Como se trata de um filme formado por episódios, a crítica à falta de regularidade é quase um lugar-comum, e afeta também "Paris, te amo". Afinal, colocar diretores de calibres diferentes em sequência é uma forma de se notabilizar suas divergências criativas. Malgrado essa questão de ordem extremamente subjetiva, o filme é um irrestível convite a conhecer inúmeros recantos de um lugar que já se encontra inscrito no imaginário coletivo. Um dos curtas, protagonizado por Natalie Portman, por exemplo, narra a jornada de um jovem cego em busca de um encontro com sua musa inspiradora. O segmento se chama "Faubourg Saint-Denis", e a personagem de Natalie, Francine. É impossível não se apaixonar por ela ao primeiro olhar, o que nos faz constatar ainda que não é somente o olhar que pode nos despertar esse sentimento por alguém. O curta é de uma docilidade ímpar, e deixa uma leve sensação de orfandade quando chega ao seu final.
Vários são os momentos de brilho e de charme do filme, que é capaz de conquistar o espectador à primeira olhadela. Outro instante de inspiração legítima é o segmento "Père-Lachaise", dirigido por Wes Craven. O foco da história é um casal que começa a discutir durante uma visita turística ao cemitério homônimo, num momento de crise na relação. A grande sacada do curta é quando o fantasma de Oscar Wilde interefere no diálogo do casal, gerando uma sequência com um quê de hilariedade e de insolidez.
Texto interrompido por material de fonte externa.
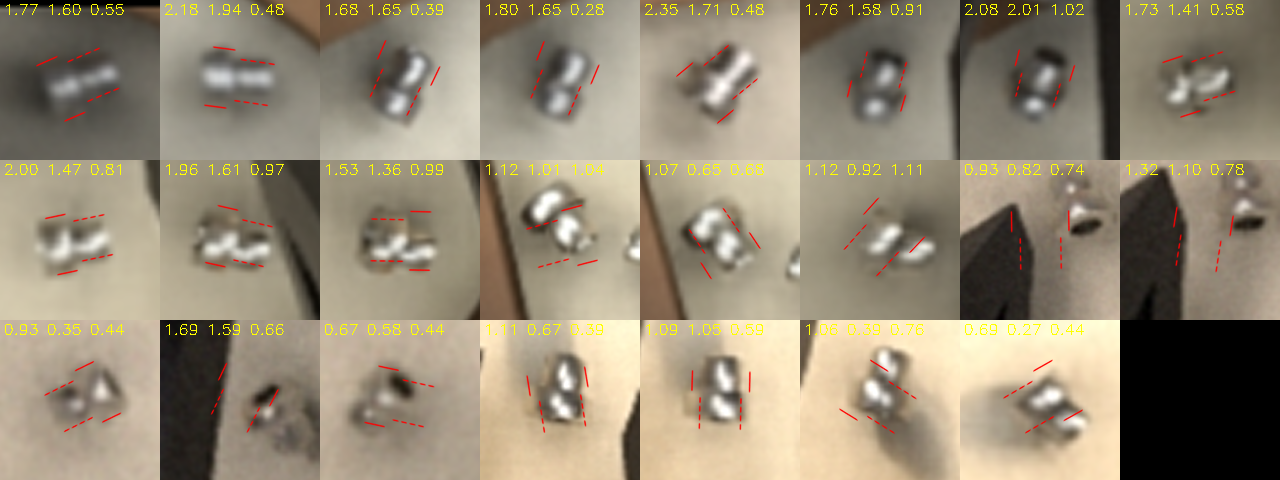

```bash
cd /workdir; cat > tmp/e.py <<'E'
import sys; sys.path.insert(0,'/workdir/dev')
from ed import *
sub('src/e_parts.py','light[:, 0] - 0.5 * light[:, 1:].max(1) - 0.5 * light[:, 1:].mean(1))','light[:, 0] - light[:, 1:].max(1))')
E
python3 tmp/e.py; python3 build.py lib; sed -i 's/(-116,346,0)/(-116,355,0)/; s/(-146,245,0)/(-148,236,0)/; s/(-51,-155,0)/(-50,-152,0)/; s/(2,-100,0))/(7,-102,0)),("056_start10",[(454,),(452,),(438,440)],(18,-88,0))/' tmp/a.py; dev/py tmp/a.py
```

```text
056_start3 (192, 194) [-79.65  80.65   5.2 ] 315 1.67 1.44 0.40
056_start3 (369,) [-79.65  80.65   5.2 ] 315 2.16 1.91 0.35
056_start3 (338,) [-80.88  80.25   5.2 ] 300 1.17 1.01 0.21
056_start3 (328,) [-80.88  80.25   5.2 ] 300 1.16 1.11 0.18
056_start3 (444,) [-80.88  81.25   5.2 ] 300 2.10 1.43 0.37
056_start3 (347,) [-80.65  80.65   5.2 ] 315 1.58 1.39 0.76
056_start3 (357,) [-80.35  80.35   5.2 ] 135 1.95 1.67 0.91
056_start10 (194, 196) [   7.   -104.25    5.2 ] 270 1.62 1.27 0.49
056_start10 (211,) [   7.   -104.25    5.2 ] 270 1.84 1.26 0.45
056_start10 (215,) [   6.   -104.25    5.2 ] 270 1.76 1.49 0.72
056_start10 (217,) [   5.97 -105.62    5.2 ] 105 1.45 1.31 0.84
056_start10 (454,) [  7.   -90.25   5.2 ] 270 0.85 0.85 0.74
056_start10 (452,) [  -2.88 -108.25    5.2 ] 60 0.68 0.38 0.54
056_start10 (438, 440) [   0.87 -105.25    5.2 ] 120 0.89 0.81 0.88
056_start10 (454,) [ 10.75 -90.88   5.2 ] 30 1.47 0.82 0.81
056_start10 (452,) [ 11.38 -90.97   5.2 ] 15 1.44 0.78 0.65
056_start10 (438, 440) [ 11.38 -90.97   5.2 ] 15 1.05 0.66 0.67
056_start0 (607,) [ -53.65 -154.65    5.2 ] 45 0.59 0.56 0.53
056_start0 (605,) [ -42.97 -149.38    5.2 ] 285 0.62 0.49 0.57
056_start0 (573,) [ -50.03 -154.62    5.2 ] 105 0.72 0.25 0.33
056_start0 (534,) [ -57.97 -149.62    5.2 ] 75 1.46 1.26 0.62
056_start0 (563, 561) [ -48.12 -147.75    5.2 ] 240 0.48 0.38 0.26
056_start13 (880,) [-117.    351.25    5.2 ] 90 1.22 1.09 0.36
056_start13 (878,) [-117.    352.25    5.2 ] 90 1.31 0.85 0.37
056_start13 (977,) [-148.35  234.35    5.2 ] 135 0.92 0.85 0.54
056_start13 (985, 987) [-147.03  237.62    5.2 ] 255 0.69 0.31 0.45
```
O casal é vivido pelos talentosos Emily Mortimer e Rufus Sewell, e Alexander Payne, que também dá expediente como diretor em um outro curta, personifica o fantasma de um dos maiores escritores que a Inglaterra já teve. Vale lembrar que o cemitério do título é dos pontos turísticos mais valorizados da Cidade-Luz, que atrai multidões de curiosos anualmente. Ele compõe um novo nicho de mercado, o turismo de cemitérios. Lá estão enterradas várias personalidades de renome internacional. Além de Wilde, quem vai até lá encontra os túmulos de Honoré de Balzac, Marcel Proust, Max Ernst, Auguste Comte, Maria Callas, Édith Piaf, Fréderic Chopin e muitos outros.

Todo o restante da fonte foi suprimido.